Pour la première fois, les élus départementaux analysent leur budget primitif à l’aune de son impact écologique.
« Nos décisions budgétaires ont une incidence sur l’environnement et il nous revient de la mesurer. Nous sommes l’un des premiers départements à nous engager dans cette démarche de responsabilité et d’honnêteté (après la Mayenne en 2021 et les Alpes-Maritimes en 2022, NDLR) », a justifié Jean Deguerry, président du conseil départemental, lundi 6 février, à l’heure d’adopter le budget primitif 2023 et d’établir, pour la première fois, un “budget vert”.
« Évidemment, à l’aune des compétences spécifiques d’un département, la lecture en présente moins d’impacts que pour d’autres collectivités.
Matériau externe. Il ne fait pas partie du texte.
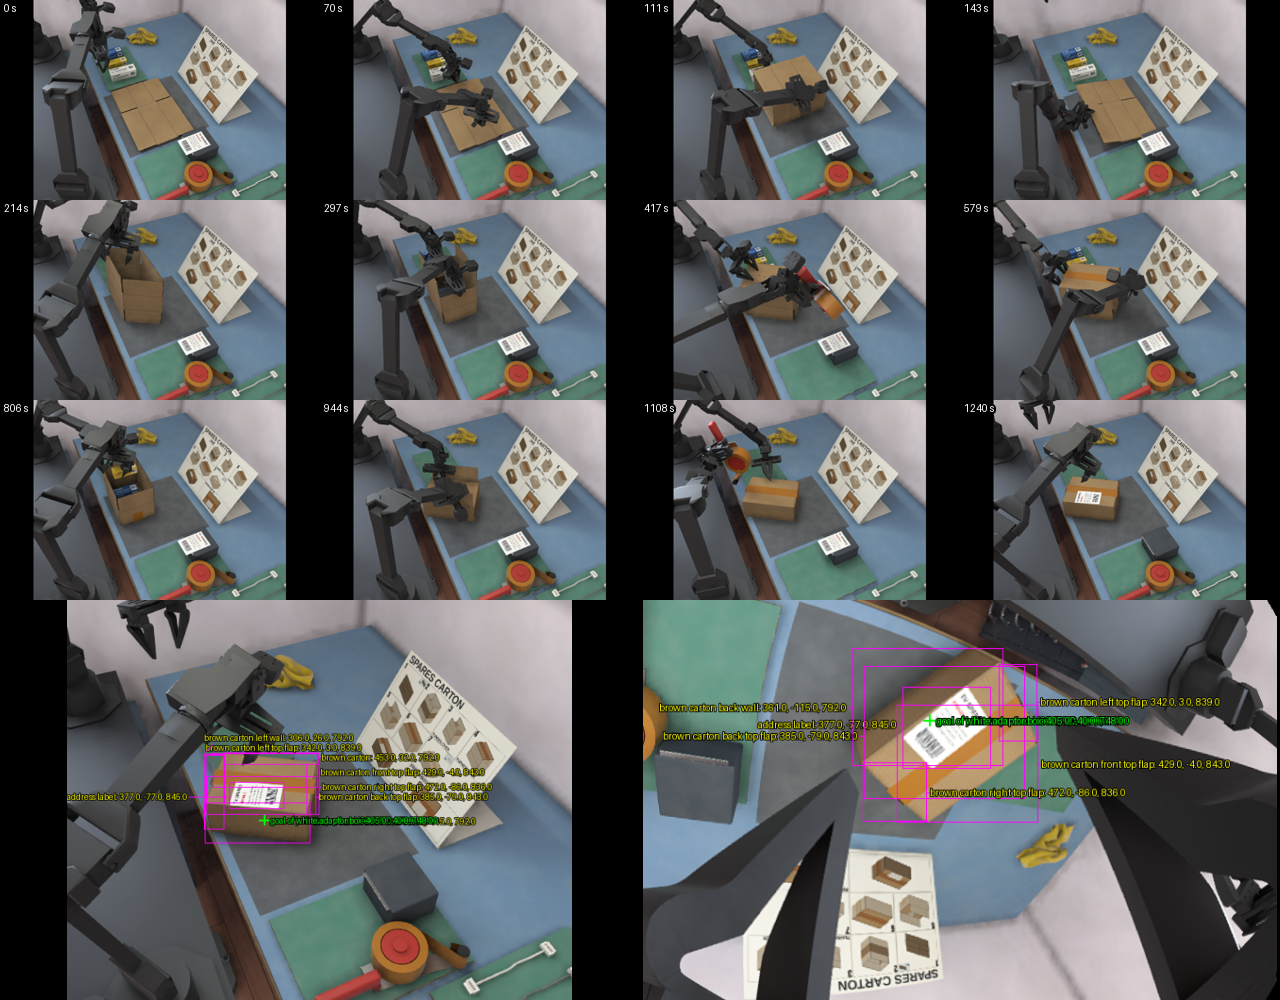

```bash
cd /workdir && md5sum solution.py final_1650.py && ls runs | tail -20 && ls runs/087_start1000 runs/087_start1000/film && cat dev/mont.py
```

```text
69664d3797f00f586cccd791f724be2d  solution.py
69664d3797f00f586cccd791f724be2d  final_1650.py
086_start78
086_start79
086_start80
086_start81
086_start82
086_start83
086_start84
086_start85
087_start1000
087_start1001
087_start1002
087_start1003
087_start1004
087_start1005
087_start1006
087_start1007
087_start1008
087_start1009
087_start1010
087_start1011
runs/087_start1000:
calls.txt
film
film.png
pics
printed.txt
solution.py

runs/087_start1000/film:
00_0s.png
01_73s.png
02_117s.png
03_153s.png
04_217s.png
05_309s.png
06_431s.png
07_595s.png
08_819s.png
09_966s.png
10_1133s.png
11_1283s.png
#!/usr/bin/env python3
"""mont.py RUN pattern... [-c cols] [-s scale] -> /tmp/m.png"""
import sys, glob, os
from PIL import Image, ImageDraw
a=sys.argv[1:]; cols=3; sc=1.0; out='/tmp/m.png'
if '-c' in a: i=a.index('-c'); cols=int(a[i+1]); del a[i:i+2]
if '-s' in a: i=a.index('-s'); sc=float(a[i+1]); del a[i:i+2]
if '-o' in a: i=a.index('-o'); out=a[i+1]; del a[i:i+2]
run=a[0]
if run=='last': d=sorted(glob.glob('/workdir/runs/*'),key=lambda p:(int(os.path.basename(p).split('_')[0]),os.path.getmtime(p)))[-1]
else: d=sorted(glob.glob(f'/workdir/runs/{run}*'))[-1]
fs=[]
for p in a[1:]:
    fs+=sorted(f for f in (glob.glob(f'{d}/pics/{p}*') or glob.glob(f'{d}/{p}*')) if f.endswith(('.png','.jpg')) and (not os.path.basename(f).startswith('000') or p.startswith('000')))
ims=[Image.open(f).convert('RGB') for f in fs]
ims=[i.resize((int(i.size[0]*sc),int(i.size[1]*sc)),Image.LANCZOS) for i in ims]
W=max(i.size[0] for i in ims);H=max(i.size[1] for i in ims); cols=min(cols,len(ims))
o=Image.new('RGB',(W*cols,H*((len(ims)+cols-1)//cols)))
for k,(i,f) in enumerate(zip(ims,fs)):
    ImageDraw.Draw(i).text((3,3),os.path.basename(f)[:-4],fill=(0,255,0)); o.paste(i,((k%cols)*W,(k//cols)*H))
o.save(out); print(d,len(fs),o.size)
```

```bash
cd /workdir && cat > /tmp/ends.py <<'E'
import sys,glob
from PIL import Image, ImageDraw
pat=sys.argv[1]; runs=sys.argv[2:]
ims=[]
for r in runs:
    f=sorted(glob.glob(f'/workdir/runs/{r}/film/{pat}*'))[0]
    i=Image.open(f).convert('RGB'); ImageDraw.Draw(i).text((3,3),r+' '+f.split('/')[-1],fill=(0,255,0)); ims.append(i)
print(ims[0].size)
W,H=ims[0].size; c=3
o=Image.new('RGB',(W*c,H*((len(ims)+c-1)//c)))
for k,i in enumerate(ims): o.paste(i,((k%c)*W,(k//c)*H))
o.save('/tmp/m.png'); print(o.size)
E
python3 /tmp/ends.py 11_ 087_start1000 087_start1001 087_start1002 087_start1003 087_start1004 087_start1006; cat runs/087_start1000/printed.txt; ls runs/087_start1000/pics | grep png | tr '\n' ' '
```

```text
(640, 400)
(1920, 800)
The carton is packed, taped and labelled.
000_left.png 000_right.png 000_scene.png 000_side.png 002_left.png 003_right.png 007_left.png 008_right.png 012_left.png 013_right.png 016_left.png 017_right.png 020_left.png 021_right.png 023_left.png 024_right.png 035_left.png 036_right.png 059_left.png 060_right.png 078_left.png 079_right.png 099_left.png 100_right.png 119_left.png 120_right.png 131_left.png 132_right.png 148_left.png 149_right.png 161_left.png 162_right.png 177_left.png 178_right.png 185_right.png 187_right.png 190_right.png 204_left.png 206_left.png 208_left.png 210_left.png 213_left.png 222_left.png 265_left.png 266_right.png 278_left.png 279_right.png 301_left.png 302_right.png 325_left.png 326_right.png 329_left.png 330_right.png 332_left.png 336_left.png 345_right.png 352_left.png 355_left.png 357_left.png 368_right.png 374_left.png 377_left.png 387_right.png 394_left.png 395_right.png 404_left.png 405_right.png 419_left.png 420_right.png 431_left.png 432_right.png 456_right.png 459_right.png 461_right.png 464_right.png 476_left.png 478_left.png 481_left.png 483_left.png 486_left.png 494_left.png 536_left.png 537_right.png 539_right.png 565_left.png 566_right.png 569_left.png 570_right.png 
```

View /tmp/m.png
Cependant, cela nous aidera à la fois à tracer une trajectoire jusqu’à la fin du mandat, mais aussi à identifier les limites d’un tel exercice afin d’apporter notre contribution à la transition écologique », a encore précisé le président.
Pierre Lurin, vice-président aux finances, devait plus tard décrire un budget primitif à 740 M€, en progression de 3,4 %, « notamment les sommes affectées à nos compétences propres, aux priorités de mandat ». « C’est sans doute la première fois depuis le début de la mandature et même depuis 2015, que les crédits consacrés aux solidarités progressent à 273 M€, soit une hausse de 4 %, a-t-il ajouté. Ce budget se caractérise également par la maîtrise de nos dépenses de fonctionnement à un niveau inférieur à l’inflation, +3,9 %, malgré les dépenses contraintes, imposées notamment par des mesures gouvernementales. Enfin, nous maintenons un niveau d’investissement important (216,45 M€ dont 156,9 en dépenses d’équipement, en hausse de 3 M€, NDLR), en évolution positive par rapport à l’année précédente, en particulier sur les sommes dédiées à l’éducation. »
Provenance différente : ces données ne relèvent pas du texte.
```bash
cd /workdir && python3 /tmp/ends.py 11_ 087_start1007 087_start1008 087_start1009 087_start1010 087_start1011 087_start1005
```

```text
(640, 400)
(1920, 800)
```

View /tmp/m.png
Celles-ci deviennent en effet, le premier budget d’investissement de la collectivité. Augmentées de près de 18 M€, elles représentent 32 % du total et passent devant le budget des routes, en hausse de 1,7 M€ pour atteindre 37,68 M€, soit 24 % du total.
Analyse d’impacts
Et le “budget vert”, dans tout ça ? Cette analyse se construit au travers de six enjeux, la lutte contre le changement climatique, l’adaptation et l’anticipation des risques naturels, la gestion et la préservation de la ressource en eau (voire des ressources non renouvelables en général), les actions contre la pollution de l’air, de l’eau et des sols, ainsi que la protection des espaces naturels, agricoles et sylvicoles.
Mais, entre les prestations sociales (52 % du budget de fonctionnement) et les ressources humaines, bon nombre des dépenses du Département, considérées comme neutres, sortent du spectre. Et parmi les budgets restants, 7 % sont classés comme indéfinis et 12 % comme hors périmètre, à l’image des remboursements d’emprunts. De plus, un seuil d’analyse des lignes budgétaires a été fixé à 500 000 euros en fonctionnement, 125 000 euros en investissement, pour se concentrer sur les plus importantes.
À l’arrivée, un peu moins de 100 M€ de dépenses seulement sont caractérisées, dont 30 % (29 M€) apparaissent favorables à l’environnement, 16 % (15 M€) défavorables et 55 % (53 M€) mixtes. Les principales politiques favorables relèvent de l’amélioration énergétique des bâtiments et des logements, de la préservation de l’eau et des forêts, du Plan Nature et des partenariats pour la transition énergétique, des volets eau, assainissement et transition écologique des pactes de territoire, des actions en faveur de l’économie circulaire et des circuits courts.
La collectivité peut-elle mieux faire, comme l’a suggéré l’opposition sur la mobilité et le logement ? Certainement. Après tout, pour Pierre Lurin, cette analyse constitue « un outil pédagogique qui permet de mieux appréhender l’impact de nos actions sur l’environnement, un vrai outil d’aide à la décision pour rechercher des alternatives aux pratiques existantes ».